• Oysa neticeye götüren koşullar için psikolojide nasıl geçmişe ve çocukluğa dönülüyorsa toplum olarak hepimiz kendimizden başlayarak sormak zorunda değil miyiz: "Nasıl yetişiyoruz ve yetiştiriliyoruz? Mevcut hamurdan nasıl bir ekmek çıkmasını bekliyoruz, ne yapabiliriz?"
Gemisini kurtaranın kaptan, işini yürütenin adam, hakkına razı olanın saf görülebildiği bir çevrede büyük bir başarı rekabeti altında yetişen, yetiştirilen nesillerden ne beklemek gerekir?
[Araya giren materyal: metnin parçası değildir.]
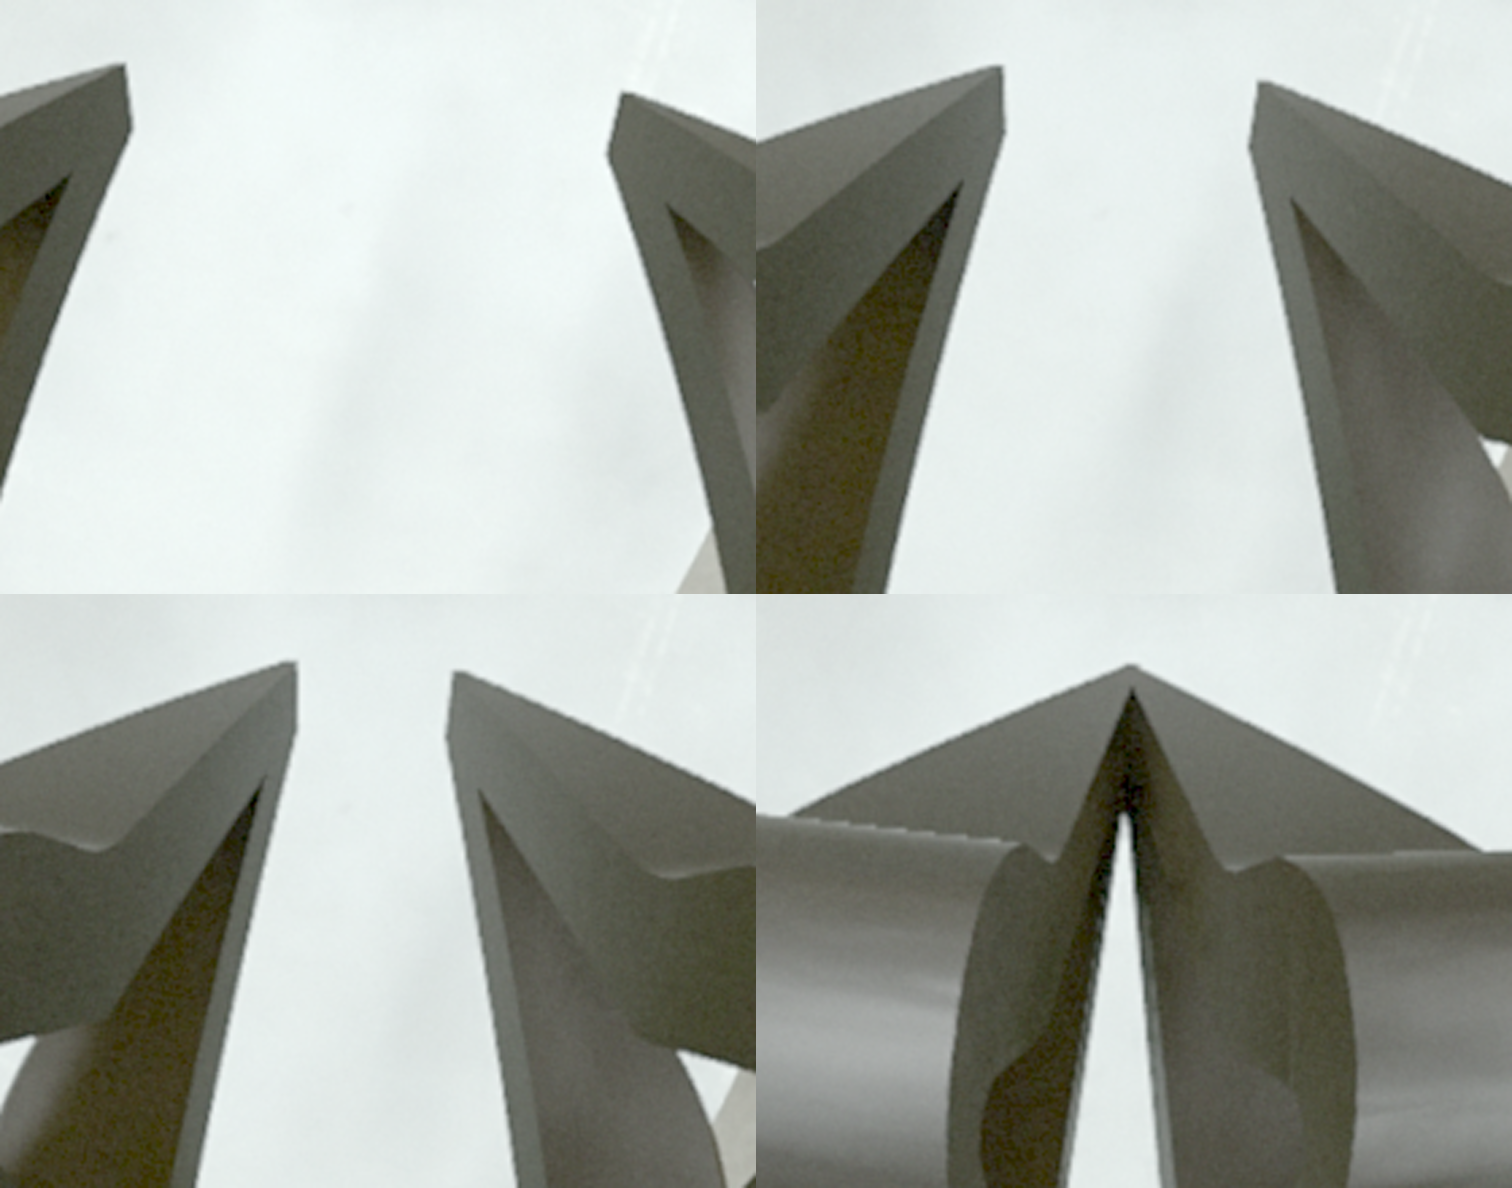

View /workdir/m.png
"...Tüm bu süreç boyu dıştan çürümüş, yer yer kopuveren ve dağılan yeğeninin cesedine gözünü kırpmadan, doğrudan bakabilen tek kişi olan deneyimli dayı, "Saa dedim yeğen, güven olmaz bu paşalara, gaç diye..." şeklinde, hüzünlü bir ifadeyle ve hazırdakilerin ancak zorlanarak duyabileceği bir sesle bir iki söz söyledi. Yıllar sonra dahi o cenazeye katılanların bazıları, Kelağa'nın çift yüreği olduğunu bunu açıkça gördüklerini, mezara yerleştirirken çatal yüreğin tam önlerine düştüğünü ve en küçük bir çürüme emaresi bile göstermediğini muhtelif Barak odalarında ve cemaatlerinde ballandıra ballandıra anlatacaklardı."